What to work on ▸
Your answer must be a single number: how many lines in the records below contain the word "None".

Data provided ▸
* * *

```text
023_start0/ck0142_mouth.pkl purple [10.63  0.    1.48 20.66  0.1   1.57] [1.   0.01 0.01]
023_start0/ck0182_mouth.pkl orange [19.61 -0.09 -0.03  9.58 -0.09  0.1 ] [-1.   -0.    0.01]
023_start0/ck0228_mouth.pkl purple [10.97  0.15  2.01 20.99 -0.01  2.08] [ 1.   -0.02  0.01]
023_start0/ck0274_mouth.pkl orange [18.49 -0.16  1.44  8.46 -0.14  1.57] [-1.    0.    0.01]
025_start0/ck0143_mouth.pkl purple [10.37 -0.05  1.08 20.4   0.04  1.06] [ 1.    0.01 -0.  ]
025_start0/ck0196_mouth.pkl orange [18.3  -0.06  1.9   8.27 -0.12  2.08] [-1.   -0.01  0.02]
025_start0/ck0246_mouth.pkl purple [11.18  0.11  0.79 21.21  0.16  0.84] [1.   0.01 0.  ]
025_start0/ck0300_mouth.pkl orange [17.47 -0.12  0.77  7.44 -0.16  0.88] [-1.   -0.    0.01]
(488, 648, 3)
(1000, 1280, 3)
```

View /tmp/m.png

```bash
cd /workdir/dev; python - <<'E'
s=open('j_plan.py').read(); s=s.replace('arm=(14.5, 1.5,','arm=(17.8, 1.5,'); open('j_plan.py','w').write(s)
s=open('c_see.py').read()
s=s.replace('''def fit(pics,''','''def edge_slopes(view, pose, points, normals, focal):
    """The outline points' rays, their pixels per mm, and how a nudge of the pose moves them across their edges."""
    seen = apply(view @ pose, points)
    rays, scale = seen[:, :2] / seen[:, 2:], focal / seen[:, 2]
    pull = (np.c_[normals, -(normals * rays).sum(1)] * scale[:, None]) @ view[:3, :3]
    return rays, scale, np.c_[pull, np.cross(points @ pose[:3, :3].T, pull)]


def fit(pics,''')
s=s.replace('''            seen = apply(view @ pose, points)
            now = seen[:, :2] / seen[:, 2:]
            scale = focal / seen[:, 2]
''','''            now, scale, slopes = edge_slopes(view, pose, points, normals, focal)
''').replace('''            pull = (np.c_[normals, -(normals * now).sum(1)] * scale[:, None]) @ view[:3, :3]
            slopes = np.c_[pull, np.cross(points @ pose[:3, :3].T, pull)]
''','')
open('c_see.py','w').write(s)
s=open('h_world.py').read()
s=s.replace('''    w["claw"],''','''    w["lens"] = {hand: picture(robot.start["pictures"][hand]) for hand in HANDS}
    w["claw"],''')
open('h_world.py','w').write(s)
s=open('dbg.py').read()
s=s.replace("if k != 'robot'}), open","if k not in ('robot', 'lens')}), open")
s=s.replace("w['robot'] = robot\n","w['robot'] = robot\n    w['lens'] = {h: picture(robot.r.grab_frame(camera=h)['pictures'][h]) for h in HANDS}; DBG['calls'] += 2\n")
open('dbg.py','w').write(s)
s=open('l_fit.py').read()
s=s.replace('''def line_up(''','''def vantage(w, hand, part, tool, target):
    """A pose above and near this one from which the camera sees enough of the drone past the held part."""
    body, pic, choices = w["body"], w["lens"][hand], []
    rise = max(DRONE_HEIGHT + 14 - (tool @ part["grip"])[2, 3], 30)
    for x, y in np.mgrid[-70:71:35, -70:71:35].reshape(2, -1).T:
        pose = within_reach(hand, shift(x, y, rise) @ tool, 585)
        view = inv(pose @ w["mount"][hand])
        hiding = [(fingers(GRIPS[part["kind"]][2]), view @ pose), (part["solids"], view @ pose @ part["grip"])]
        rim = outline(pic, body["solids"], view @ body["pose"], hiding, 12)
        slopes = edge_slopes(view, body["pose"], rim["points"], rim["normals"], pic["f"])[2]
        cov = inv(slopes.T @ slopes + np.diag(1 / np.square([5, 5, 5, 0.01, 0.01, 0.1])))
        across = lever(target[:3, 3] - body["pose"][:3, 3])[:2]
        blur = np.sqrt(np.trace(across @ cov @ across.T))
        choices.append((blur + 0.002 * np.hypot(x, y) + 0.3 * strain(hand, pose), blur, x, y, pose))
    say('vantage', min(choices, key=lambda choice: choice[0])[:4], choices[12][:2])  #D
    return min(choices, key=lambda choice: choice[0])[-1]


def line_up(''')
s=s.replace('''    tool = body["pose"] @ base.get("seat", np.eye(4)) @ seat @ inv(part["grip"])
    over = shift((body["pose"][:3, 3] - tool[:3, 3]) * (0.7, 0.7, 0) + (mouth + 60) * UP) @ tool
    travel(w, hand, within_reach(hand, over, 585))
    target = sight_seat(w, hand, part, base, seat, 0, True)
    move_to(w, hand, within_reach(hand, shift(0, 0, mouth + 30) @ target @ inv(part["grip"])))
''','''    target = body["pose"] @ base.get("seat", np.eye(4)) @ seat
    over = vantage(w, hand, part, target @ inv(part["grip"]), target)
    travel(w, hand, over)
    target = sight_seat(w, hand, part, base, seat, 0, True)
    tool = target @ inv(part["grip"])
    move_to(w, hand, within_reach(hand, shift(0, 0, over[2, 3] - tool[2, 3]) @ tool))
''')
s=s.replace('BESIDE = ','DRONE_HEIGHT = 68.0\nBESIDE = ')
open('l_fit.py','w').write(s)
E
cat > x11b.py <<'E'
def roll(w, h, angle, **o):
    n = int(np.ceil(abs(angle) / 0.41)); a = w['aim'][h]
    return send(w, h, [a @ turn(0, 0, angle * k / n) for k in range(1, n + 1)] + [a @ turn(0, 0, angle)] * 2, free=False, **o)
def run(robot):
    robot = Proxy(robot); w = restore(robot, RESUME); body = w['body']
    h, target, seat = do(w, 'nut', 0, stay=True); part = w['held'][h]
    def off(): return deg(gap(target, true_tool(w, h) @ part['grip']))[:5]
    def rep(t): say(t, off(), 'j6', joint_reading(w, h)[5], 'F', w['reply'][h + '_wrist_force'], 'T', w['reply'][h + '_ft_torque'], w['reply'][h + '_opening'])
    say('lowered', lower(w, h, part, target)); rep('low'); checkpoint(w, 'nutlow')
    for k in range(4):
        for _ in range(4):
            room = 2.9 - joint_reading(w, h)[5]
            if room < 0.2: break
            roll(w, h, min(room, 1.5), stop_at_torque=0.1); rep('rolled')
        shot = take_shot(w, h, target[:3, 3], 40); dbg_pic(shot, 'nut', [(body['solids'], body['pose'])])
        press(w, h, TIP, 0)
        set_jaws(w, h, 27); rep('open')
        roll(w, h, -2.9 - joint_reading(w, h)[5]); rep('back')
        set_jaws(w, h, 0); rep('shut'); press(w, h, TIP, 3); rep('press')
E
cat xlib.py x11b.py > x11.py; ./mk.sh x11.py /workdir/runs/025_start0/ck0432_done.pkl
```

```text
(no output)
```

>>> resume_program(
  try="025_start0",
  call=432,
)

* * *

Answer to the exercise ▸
2